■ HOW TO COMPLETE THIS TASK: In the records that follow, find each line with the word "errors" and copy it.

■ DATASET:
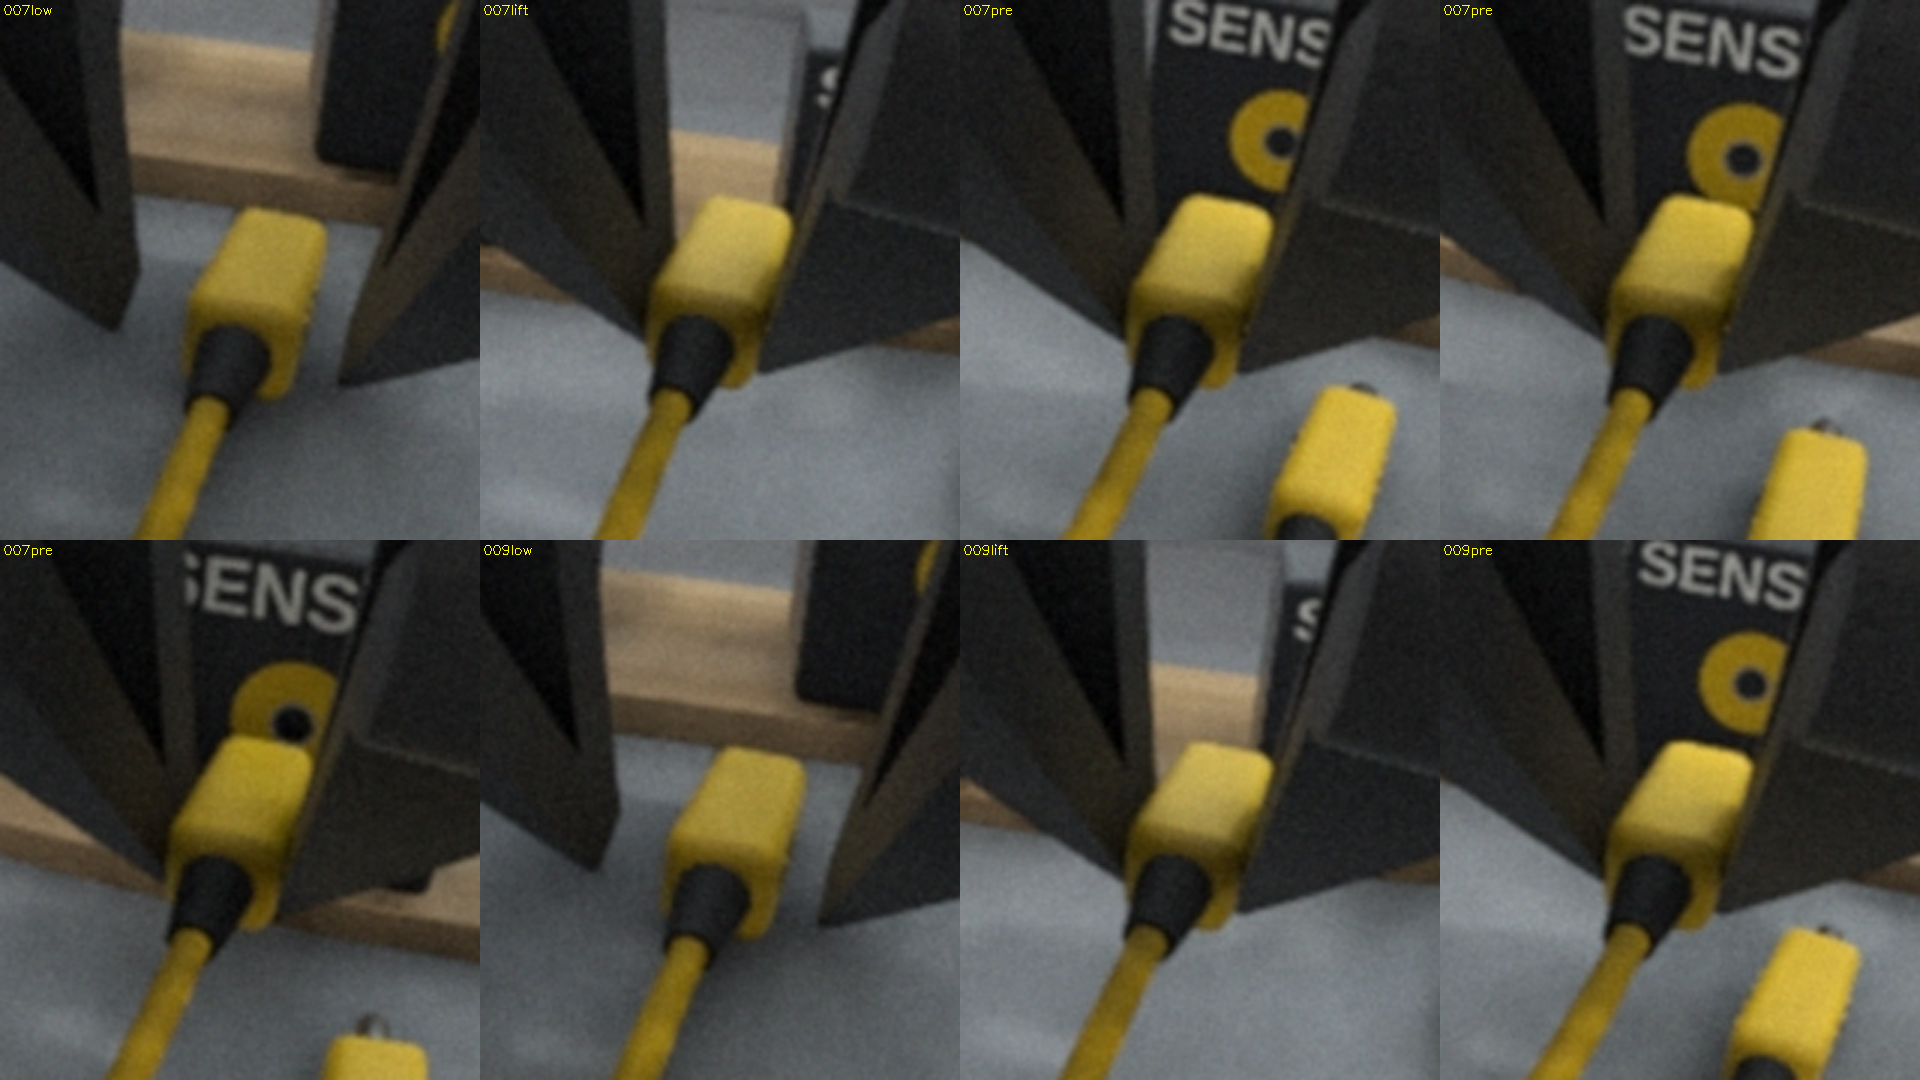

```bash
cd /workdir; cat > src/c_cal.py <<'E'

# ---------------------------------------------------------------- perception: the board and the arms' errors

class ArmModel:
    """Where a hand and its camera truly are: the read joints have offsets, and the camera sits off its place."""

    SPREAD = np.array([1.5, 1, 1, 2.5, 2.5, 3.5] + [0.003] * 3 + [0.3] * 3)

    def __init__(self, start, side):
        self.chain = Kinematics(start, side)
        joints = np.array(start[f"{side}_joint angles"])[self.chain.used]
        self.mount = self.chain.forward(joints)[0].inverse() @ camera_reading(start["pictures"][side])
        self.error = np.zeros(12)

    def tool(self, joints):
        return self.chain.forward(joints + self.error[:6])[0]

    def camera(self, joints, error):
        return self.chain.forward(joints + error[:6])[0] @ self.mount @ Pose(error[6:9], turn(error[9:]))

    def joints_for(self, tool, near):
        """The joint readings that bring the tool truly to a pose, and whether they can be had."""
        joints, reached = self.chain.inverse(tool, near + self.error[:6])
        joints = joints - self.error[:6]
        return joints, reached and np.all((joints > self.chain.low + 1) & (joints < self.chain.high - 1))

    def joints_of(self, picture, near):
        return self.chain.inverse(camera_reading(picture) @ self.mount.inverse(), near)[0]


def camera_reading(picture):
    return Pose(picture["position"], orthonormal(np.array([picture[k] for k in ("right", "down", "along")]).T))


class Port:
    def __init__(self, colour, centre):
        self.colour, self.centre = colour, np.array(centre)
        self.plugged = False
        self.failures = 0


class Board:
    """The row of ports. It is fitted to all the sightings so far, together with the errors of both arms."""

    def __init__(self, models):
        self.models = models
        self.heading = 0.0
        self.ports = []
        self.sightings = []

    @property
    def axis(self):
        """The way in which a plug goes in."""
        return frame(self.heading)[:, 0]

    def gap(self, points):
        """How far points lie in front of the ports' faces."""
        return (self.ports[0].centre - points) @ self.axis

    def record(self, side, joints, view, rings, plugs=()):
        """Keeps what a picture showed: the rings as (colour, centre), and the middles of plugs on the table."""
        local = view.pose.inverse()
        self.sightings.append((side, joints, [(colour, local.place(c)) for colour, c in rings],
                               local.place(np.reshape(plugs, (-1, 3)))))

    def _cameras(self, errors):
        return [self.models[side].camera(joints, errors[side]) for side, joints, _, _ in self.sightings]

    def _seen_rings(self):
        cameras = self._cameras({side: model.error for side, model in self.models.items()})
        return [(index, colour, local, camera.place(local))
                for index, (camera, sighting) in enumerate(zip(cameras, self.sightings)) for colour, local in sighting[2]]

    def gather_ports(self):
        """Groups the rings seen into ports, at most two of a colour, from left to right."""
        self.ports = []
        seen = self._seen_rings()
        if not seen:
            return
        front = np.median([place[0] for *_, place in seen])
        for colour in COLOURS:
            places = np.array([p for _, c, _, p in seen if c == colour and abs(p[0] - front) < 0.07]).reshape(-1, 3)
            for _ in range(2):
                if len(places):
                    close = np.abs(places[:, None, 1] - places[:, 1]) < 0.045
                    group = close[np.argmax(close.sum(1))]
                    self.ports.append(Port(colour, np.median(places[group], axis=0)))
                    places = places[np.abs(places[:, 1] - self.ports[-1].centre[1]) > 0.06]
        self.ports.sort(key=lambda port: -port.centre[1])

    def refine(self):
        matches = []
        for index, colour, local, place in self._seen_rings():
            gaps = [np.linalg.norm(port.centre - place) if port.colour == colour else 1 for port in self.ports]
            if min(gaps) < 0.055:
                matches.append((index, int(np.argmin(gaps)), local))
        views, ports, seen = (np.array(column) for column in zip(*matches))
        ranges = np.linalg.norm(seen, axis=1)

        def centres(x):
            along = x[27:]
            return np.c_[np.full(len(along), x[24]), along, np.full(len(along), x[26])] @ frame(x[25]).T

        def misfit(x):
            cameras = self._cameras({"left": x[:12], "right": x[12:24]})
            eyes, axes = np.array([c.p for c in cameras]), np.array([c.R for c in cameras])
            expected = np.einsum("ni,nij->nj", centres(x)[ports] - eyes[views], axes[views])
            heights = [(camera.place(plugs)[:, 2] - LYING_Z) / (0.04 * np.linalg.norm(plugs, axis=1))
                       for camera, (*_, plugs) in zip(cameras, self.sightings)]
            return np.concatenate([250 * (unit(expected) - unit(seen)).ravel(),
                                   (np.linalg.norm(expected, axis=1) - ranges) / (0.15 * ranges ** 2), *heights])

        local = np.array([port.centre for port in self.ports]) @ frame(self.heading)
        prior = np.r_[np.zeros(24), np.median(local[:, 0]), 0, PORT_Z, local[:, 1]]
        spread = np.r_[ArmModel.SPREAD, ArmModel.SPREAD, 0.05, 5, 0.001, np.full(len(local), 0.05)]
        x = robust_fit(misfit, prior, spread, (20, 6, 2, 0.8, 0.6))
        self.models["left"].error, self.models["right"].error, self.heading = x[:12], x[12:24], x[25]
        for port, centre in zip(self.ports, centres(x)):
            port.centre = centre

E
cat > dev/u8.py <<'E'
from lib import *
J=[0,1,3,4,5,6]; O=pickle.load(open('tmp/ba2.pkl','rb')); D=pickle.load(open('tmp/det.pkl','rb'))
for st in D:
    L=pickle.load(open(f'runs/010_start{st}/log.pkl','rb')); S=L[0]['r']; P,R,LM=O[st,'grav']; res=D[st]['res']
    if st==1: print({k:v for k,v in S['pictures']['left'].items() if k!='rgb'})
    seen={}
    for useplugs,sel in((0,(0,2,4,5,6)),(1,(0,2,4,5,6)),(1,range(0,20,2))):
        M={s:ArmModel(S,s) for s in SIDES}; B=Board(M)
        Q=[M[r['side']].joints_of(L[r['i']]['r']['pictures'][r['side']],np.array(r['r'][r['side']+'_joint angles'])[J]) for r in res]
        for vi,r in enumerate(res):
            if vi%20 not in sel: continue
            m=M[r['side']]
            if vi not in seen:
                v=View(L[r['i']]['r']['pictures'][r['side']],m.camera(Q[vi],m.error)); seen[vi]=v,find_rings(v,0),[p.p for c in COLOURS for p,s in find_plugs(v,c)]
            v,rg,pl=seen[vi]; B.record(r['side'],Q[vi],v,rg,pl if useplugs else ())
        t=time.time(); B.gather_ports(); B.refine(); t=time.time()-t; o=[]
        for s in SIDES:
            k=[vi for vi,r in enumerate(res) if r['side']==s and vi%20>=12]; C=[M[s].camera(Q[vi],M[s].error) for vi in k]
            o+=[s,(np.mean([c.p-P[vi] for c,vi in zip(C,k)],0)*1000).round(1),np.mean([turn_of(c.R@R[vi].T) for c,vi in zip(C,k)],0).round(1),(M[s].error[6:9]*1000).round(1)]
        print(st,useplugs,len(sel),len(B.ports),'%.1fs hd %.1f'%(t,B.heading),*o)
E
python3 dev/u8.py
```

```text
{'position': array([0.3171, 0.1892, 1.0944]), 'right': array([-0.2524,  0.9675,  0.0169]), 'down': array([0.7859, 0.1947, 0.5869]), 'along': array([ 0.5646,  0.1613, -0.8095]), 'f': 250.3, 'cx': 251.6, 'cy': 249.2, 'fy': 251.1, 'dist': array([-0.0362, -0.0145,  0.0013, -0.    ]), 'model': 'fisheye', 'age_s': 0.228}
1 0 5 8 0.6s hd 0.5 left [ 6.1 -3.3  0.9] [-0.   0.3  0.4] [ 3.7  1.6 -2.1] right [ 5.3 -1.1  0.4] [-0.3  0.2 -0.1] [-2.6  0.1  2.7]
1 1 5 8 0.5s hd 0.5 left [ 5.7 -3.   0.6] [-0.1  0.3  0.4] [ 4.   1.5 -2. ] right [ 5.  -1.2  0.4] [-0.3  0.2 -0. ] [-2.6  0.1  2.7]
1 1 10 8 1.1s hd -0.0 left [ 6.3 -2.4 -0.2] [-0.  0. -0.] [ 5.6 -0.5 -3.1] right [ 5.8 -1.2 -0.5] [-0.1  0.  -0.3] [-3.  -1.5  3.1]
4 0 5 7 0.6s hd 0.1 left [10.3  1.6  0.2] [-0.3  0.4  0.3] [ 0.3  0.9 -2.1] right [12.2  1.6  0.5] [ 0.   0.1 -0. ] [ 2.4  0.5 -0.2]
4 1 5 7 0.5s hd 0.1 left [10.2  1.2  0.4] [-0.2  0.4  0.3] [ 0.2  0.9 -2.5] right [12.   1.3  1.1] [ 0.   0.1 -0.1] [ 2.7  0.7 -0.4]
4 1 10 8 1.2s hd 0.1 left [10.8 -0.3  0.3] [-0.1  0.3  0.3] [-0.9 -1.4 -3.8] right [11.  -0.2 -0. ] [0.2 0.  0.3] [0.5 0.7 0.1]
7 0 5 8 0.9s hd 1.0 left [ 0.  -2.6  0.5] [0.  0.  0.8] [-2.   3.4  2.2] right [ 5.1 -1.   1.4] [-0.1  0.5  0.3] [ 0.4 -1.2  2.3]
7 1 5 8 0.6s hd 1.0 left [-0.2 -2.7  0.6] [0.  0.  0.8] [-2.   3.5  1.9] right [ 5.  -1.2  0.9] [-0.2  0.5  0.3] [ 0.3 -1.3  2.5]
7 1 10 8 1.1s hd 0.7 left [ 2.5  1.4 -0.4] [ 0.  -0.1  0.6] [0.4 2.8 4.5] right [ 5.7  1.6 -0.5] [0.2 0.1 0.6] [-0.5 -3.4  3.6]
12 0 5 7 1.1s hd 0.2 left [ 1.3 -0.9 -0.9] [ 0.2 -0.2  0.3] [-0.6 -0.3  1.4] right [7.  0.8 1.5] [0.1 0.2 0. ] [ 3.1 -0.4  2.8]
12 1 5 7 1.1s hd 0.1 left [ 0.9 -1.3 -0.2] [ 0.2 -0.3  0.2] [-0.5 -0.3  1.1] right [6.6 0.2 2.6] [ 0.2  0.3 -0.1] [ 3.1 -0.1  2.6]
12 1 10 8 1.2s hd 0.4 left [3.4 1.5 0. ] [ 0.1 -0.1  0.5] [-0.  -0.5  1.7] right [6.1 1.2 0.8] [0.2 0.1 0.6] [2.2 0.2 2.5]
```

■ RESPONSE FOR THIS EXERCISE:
# ---------------------------------------------------------------- perception: the board and the arms' errors
    """The row of ports. It is fitted to all the sightings so far, together with the errors of both arms."""
    def _cameras(self, errors):
        return [self.models[side].camera(joints, errors[side]) for side, joints, _, _ in self.sightings]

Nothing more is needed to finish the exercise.